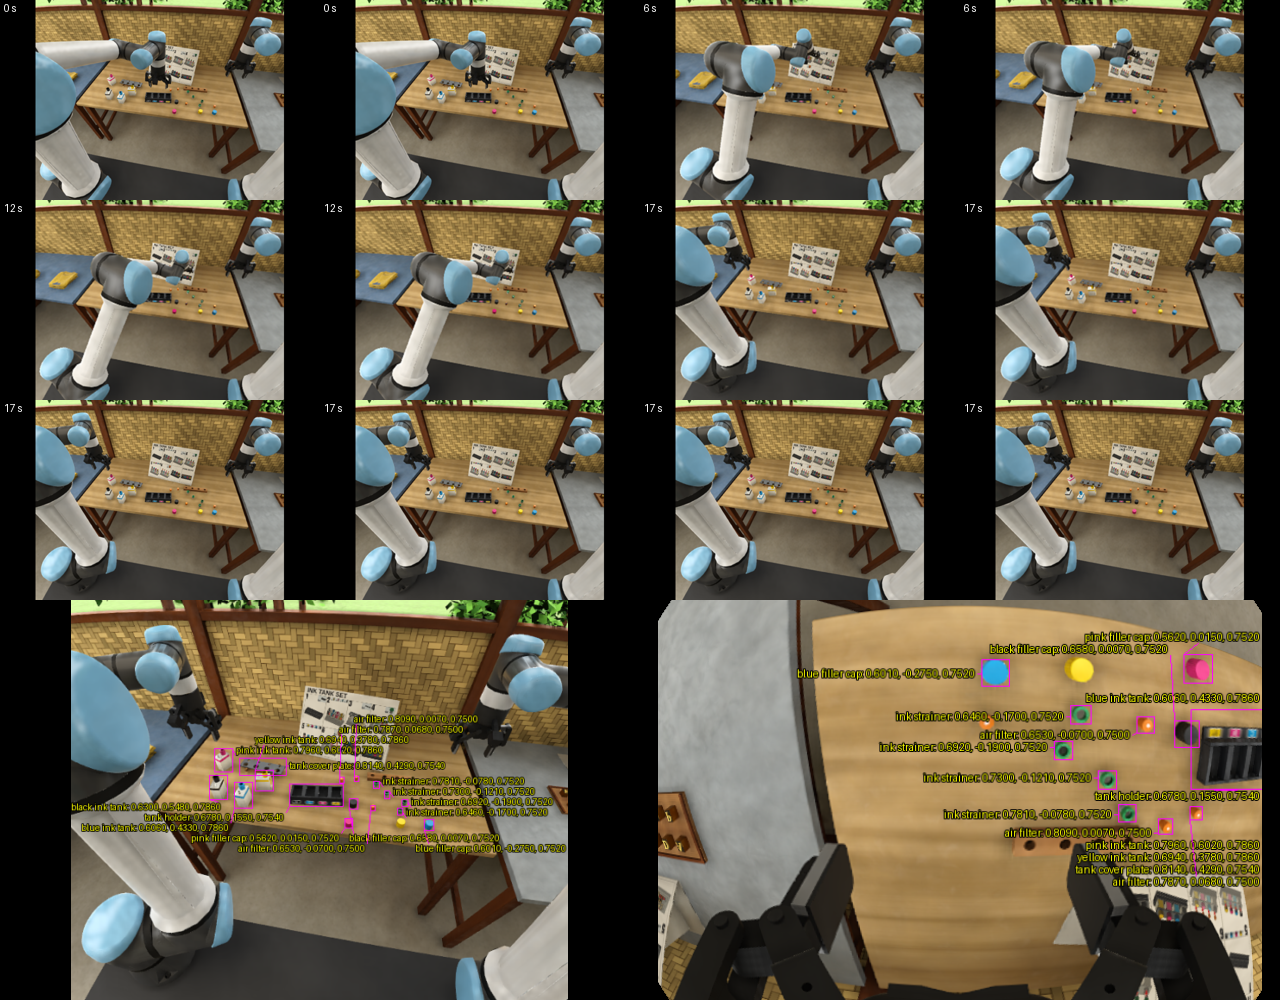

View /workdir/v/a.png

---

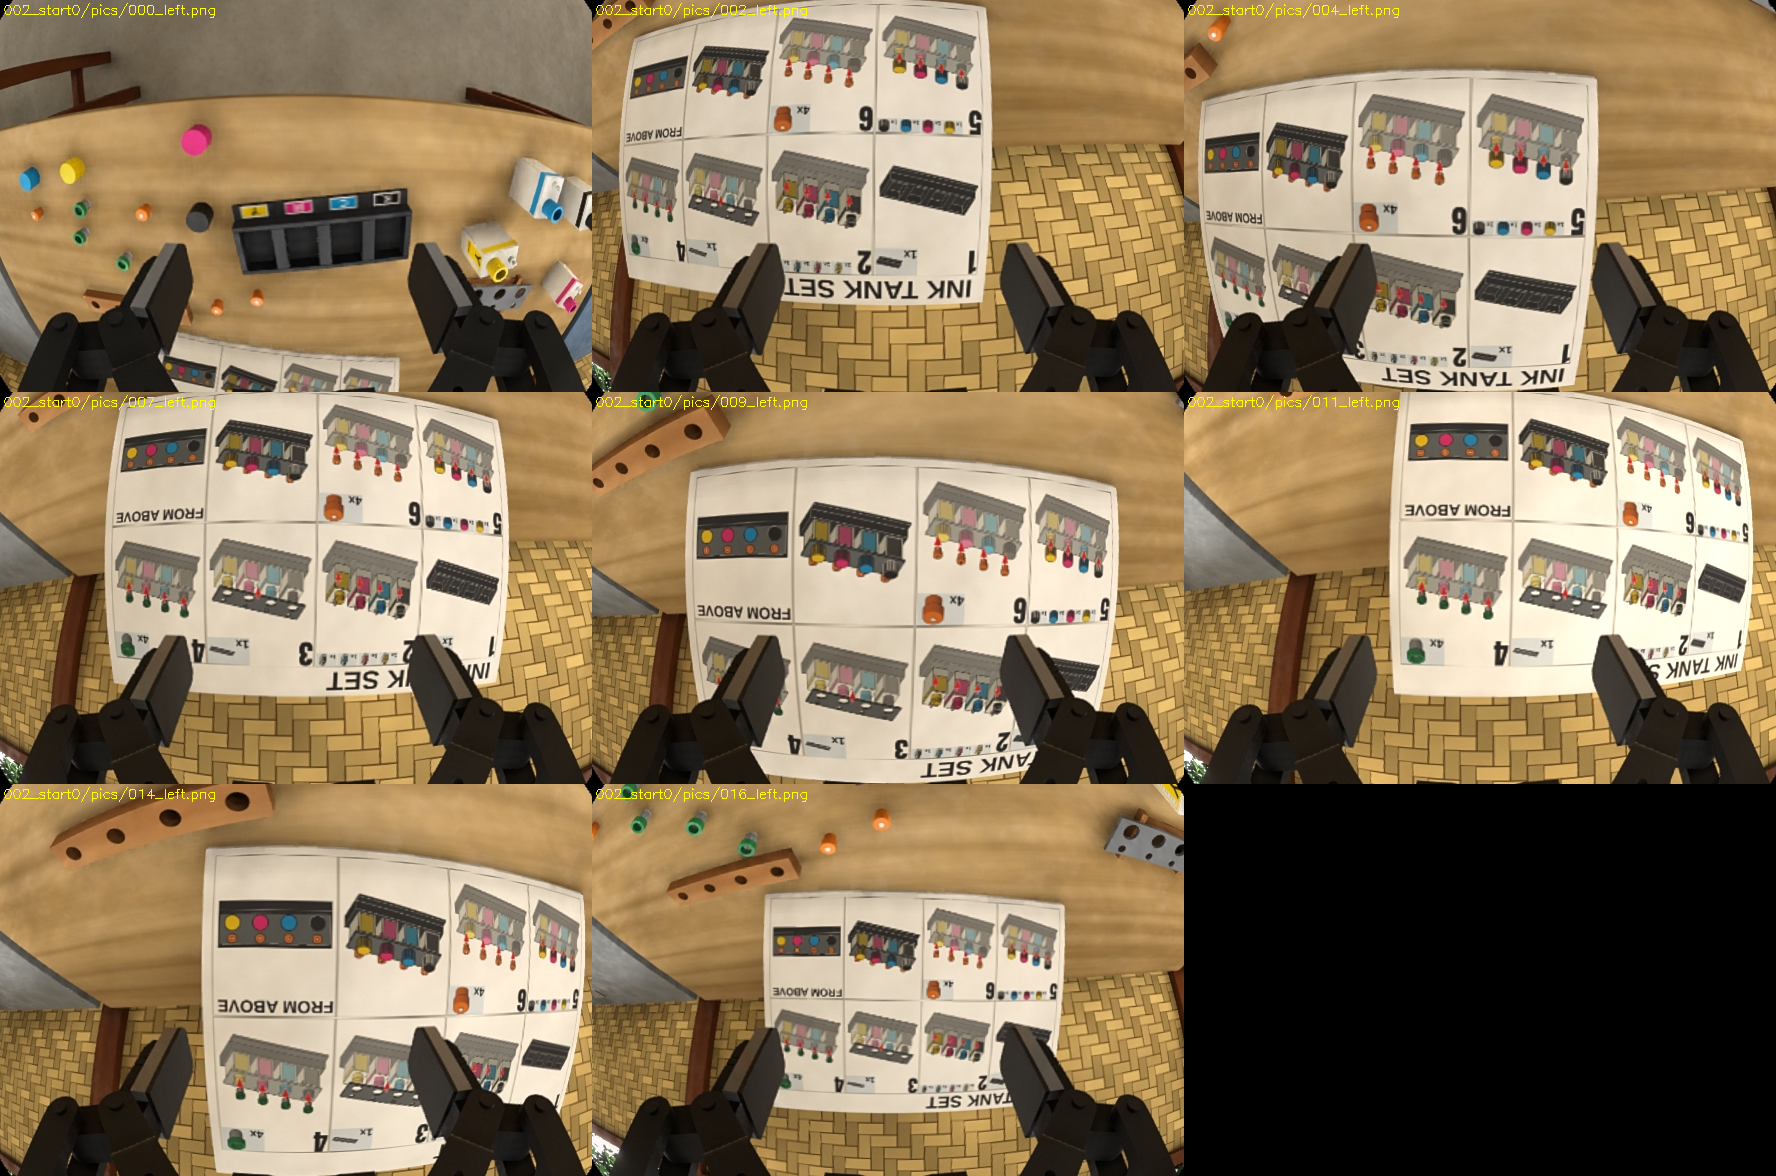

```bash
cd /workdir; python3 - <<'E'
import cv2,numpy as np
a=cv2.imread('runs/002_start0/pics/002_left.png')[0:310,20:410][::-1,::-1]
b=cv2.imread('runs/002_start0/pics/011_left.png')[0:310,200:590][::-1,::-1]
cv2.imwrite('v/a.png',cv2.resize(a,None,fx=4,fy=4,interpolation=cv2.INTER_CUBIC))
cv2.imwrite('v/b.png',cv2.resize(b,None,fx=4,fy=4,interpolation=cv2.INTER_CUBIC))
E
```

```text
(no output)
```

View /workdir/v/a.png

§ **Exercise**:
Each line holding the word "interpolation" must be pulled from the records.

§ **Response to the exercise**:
cv2.imwrite('v/a.png',cv2.resize(a,None,fx=4,fy=4,interpolation=cv2.INTER_CUBIC))
cv2.imwrite('v/b.png',cv2.resize(b,None,fx=4,fy=4,interpolation=cv2.INTER_CUBIC))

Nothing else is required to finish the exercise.